Brussels Blog
Saturday, January 20, 2007
  Pillory


Whenever Vlad the dormant blogger surfaces to impale some Times columnist on his hilarious stake, he tends to leave a small comment on Lanzarote. "I'm back" the comment says. Highly active JRZ's J'accuse (possibly Malta's most clicked-on blog) has also been used as advertising space by beginner bloggers. "We exist too" their comments shout, "come and see what we've got to say".

Fool's Cap and J'accuse, besides being our favourite blogs (in that order), have one thing in common. They're Malta's modern answer to the pillory, that quintessential medieval contraption that one can observe in several English towns and villages. Their victims? Past, present and future "pillars of Maltese society" who've been called to share their wisdom and vision with the nation through the pages of The Times de Malte.

J'accuse appears to have kicked off a small cult following by honing in on would-be Labour onorevoli and literary troubadour 'Dame' Lorna Vassallo and has launched the occassional rotten cabbage in the direction of estate agent/street philosopher Frank Salt. Travel agent-cum-chat-show-host-cum-MLP golden oldie Norman Hamilton is next in line for la methode j'accuse.

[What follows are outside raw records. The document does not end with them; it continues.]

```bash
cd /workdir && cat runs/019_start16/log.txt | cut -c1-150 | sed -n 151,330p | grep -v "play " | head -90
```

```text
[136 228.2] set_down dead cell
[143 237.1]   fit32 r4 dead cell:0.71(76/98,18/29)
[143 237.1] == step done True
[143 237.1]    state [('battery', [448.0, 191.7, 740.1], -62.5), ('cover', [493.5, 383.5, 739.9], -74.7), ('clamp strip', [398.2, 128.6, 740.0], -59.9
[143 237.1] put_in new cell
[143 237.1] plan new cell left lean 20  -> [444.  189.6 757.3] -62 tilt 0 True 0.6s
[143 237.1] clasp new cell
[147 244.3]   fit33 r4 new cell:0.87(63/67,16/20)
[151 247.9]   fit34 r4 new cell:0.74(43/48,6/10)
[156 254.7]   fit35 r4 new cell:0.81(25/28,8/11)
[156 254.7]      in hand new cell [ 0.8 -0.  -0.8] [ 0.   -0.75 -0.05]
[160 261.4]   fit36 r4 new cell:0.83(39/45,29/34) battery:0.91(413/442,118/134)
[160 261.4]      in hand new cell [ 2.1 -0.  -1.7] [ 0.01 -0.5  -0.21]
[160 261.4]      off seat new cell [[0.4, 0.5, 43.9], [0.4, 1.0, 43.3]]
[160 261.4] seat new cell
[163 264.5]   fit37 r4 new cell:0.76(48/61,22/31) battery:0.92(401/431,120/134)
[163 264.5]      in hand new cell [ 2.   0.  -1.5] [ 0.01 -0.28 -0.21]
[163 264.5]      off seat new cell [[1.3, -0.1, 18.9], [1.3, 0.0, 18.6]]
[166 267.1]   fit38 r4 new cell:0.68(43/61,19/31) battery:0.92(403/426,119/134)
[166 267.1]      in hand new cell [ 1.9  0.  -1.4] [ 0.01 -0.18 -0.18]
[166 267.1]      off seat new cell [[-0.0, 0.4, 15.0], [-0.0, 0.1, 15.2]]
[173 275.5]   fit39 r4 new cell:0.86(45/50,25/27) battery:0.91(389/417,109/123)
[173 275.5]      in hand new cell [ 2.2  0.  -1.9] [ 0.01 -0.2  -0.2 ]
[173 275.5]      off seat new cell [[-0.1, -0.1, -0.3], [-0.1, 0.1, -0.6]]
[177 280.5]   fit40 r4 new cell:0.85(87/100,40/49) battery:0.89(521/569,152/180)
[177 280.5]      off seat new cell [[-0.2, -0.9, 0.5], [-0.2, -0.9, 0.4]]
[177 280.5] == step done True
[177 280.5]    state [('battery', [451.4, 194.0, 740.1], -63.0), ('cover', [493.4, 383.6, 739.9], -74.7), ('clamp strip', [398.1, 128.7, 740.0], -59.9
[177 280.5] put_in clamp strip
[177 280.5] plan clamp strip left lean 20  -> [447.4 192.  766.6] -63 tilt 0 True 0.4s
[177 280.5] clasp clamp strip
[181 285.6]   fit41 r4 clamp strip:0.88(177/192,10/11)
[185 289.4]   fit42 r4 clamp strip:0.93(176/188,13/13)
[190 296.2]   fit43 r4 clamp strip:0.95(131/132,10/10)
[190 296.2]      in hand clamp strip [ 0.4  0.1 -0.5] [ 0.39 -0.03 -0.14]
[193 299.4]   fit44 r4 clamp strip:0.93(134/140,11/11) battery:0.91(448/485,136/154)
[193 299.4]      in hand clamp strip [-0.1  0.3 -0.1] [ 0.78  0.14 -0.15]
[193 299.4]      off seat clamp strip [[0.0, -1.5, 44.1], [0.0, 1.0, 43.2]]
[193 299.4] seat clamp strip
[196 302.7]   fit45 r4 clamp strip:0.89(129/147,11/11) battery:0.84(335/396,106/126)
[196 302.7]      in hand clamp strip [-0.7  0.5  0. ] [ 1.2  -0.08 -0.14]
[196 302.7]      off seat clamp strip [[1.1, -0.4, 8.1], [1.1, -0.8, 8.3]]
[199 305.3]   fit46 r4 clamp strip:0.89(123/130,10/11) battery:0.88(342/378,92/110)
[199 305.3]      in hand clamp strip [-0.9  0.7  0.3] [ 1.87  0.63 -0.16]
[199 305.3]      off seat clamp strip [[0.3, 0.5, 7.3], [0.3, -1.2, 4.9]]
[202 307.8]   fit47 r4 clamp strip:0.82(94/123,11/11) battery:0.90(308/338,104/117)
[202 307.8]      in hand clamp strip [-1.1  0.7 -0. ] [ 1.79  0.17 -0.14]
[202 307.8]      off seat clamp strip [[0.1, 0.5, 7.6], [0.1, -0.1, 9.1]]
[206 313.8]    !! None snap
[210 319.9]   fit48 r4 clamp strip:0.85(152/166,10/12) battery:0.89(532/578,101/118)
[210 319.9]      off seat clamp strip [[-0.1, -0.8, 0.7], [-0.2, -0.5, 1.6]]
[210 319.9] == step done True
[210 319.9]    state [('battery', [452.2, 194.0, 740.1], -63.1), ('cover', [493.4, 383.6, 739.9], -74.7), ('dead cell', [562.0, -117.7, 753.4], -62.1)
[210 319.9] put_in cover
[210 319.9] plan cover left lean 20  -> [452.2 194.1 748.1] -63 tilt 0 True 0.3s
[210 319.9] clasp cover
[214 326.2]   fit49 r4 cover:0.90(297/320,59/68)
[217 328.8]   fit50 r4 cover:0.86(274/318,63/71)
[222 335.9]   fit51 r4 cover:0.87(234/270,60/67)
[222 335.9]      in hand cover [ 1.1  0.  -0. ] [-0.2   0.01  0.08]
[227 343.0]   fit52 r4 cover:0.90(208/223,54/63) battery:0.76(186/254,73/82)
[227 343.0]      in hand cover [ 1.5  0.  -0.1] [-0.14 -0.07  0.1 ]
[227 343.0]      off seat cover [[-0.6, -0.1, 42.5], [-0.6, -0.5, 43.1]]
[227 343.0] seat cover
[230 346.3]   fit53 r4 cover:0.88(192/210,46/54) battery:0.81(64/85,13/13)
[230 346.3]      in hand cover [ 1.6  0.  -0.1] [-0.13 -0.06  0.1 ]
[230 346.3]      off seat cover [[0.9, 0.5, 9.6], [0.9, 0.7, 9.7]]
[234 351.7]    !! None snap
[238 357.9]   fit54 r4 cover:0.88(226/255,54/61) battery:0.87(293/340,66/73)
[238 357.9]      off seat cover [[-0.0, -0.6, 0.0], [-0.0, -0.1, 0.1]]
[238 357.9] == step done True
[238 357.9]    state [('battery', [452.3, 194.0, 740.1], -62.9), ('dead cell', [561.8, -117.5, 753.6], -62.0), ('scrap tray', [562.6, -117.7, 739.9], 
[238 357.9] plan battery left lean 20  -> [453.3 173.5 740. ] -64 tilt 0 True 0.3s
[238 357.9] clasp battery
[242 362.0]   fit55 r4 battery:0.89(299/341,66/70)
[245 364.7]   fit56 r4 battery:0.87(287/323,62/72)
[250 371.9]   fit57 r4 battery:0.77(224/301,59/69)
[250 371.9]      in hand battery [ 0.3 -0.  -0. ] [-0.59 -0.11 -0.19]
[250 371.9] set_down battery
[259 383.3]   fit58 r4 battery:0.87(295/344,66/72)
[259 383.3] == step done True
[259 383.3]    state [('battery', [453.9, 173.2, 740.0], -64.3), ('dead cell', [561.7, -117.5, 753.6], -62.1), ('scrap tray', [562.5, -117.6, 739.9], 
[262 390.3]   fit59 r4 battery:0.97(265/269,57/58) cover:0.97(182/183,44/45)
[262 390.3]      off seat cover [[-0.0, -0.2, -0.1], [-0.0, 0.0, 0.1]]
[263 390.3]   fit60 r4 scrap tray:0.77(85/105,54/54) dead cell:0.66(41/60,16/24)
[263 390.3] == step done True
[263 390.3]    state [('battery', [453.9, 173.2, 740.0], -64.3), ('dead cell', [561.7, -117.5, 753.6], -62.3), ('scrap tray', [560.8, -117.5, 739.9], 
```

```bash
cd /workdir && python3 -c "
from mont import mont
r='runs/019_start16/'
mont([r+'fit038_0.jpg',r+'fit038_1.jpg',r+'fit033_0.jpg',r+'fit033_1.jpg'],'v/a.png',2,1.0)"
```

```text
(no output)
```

While J'accuse's use of the pillory is a bit of a side-line to his more 'constructive' approach, Vlad's at it hammer and tongs. He has cast his net further afield and in perhaps less obvious directions. A choice set of victims? Cardinal Roamer of The Sunday Times, lawyer and blue-eyed boy Austin Sammut, Member of the European Parliament David Casa, 'militant' trade-unionist Salv Sammut, professor of psycholinguistics Anthony Licari, young whippersnapping MZPN president Mathieu Cilia and MLP apparatchik Desmond Zammit (Sea of) Marmara'. After sharing their dreary opinions with the nation, these columnists have all been escorted towards Vlad's wooden device for some chucking fun. Irrespective of political affiliation, background or education.

The question is, of course, do they deserve it? Is the punishment meted out by our two masters of ridicule proportionate to their victim's crime? Lanzarote's verdict has got to be an emphatic 'Aye' for there's a subtle whiff of healthy revolutionary spirit in our two bailiffs' chosen method. Behind the ridicule lies hidden a desire for a change in mentality that rivals Alternattiva's plan to redisign the political landscape.

Let's call it an attack on the claustrophobic pomposity that sits above Malta like a thick blanket of fog. For it's a sorry state of affairs indeed when the most widely-read and respected newspaper in a country that spawned NET and SuperOne, is used as a campaign billboard for politicians and their hangers-on. You want to blow your trumpet to the middle-class while getting kudos from your political masters in the process? No problem, says The Times, just scribble away something remotely comprehensible in our pages. Remember, it says, you'll look much more credible if you do it here.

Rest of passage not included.